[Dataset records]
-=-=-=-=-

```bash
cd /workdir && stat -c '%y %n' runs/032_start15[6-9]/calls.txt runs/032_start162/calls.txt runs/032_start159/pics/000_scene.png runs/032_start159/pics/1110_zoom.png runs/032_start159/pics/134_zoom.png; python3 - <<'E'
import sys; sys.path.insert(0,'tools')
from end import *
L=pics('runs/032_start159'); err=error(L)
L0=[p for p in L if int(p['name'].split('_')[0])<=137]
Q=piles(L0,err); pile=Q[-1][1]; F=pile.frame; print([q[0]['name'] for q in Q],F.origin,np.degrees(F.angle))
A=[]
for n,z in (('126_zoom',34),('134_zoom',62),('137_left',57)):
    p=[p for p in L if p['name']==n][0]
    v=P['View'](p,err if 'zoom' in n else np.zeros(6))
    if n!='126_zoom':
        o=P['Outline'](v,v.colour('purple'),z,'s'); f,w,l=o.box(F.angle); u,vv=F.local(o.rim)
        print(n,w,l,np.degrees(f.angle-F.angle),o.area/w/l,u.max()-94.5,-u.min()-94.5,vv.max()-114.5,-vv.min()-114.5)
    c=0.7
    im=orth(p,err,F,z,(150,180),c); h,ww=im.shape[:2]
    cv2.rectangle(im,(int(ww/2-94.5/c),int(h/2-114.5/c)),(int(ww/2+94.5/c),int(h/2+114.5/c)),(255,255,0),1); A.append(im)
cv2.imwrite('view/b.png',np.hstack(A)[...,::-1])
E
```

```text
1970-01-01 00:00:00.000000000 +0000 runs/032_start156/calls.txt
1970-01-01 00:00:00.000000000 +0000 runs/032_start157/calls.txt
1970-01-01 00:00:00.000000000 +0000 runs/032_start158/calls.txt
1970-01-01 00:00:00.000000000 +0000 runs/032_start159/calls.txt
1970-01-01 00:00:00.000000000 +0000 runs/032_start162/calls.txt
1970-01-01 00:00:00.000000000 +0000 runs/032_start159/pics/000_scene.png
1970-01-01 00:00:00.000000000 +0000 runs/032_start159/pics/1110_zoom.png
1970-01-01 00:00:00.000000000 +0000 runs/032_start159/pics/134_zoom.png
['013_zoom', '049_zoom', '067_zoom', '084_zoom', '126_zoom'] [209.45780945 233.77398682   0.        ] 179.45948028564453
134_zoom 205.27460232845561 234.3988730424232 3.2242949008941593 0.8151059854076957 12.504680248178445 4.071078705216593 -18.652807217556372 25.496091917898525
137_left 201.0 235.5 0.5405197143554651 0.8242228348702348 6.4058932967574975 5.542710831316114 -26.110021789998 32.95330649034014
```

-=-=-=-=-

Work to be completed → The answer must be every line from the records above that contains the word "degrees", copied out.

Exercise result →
Q=piles(L0,err); pile=Q[-1][1]; F=pile.frame; print([q[0]['name'] for q in Q],F.origin,np.degrees(F.angle))
        print(n,w,l,np.degrees(f.angle-F.angle),o.area/w/l,u.max()-94.5,-u.min()-94.5,vv.max()-114.5,-vv.min()-114.5)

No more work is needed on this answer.